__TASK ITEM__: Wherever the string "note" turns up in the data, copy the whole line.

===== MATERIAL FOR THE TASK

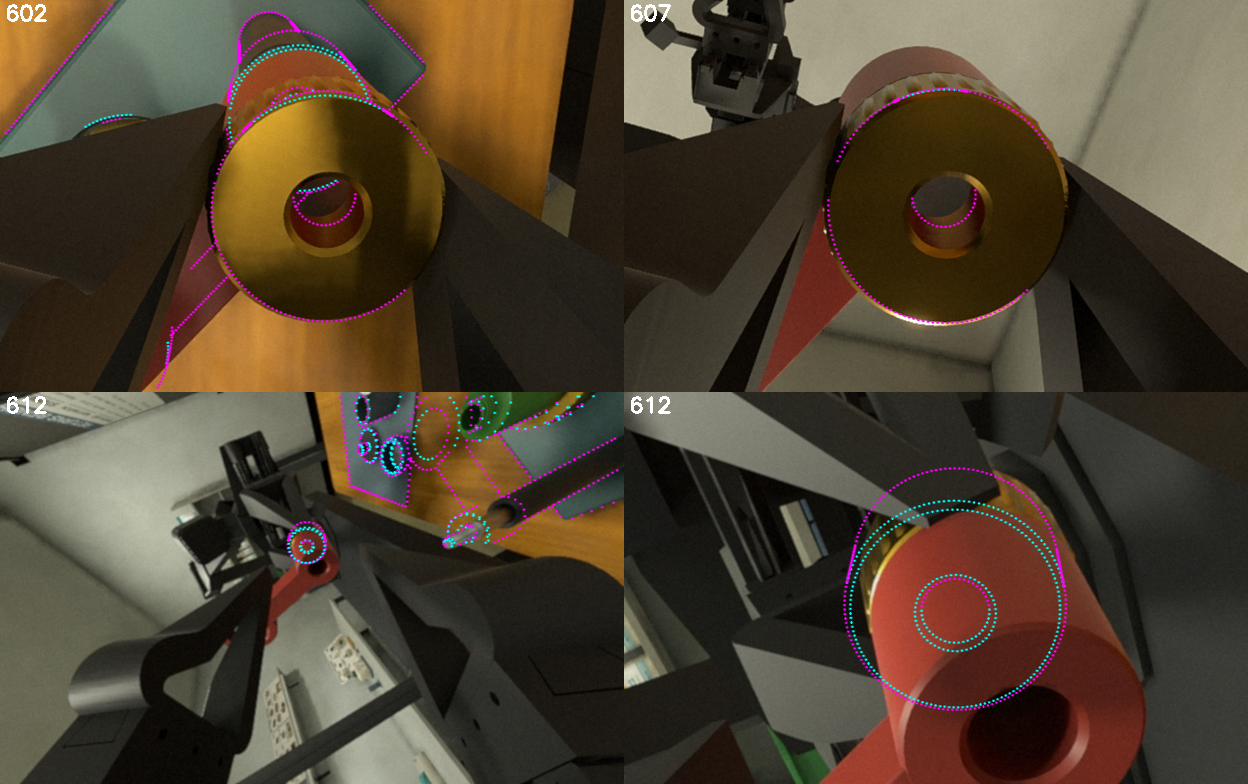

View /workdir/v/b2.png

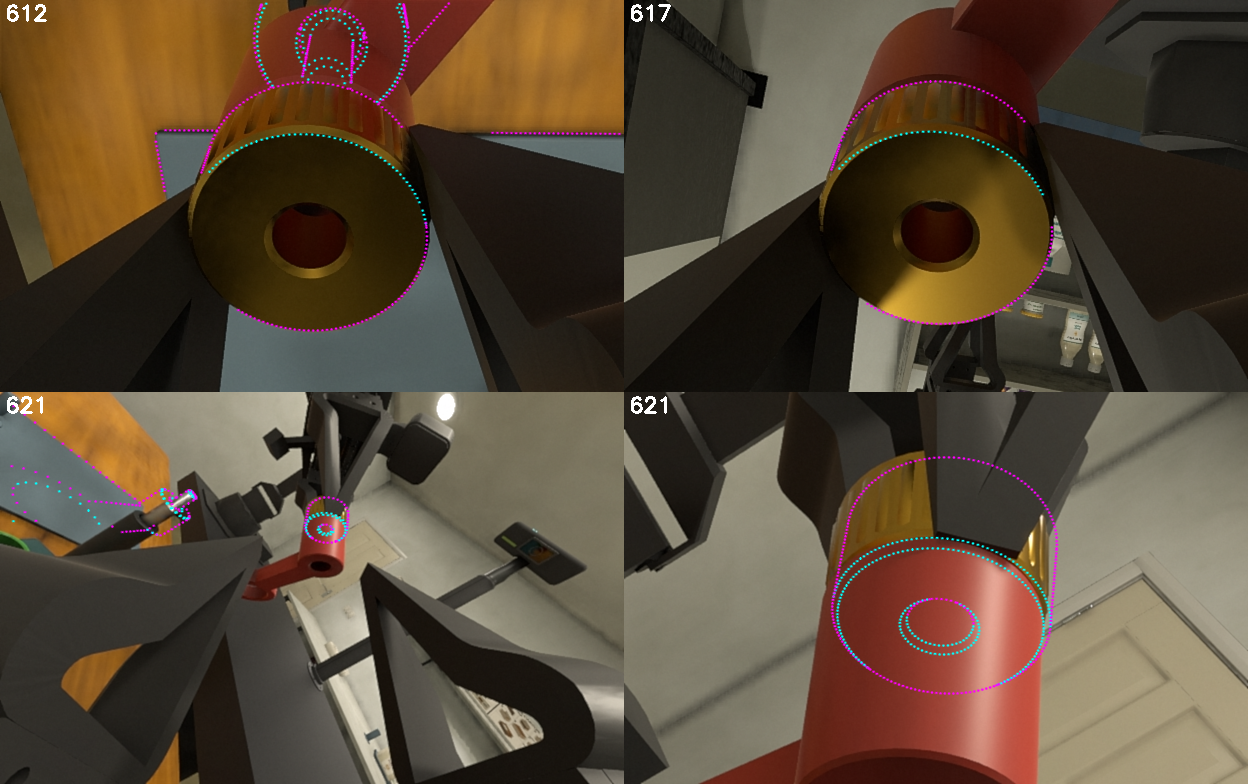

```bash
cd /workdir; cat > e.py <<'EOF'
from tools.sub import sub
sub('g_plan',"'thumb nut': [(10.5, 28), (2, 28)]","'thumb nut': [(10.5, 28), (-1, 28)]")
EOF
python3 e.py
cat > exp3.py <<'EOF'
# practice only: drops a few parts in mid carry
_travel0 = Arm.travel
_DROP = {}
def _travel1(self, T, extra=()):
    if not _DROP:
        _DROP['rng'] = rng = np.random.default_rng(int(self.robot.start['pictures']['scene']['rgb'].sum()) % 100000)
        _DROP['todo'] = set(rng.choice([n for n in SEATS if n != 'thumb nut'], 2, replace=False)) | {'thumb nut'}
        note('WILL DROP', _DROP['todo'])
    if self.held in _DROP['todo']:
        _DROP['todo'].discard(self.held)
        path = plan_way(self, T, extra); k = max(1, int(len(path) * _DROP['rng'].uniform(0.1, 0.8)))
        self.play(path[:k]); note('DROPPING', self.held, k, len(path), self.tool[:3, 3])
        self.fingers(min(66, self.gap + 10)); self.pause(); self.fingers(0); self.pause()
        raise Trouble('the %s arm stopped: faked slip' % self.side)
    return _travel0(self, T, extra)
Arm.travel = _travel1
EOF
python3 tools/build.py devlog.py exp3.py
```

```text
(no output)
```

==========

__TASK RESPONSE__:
        note('WILL DROP', _DROP['todo'])
        self.play(path[:k]); note('DROPPING', self.held, k, len(path), self.tool[:3, 3])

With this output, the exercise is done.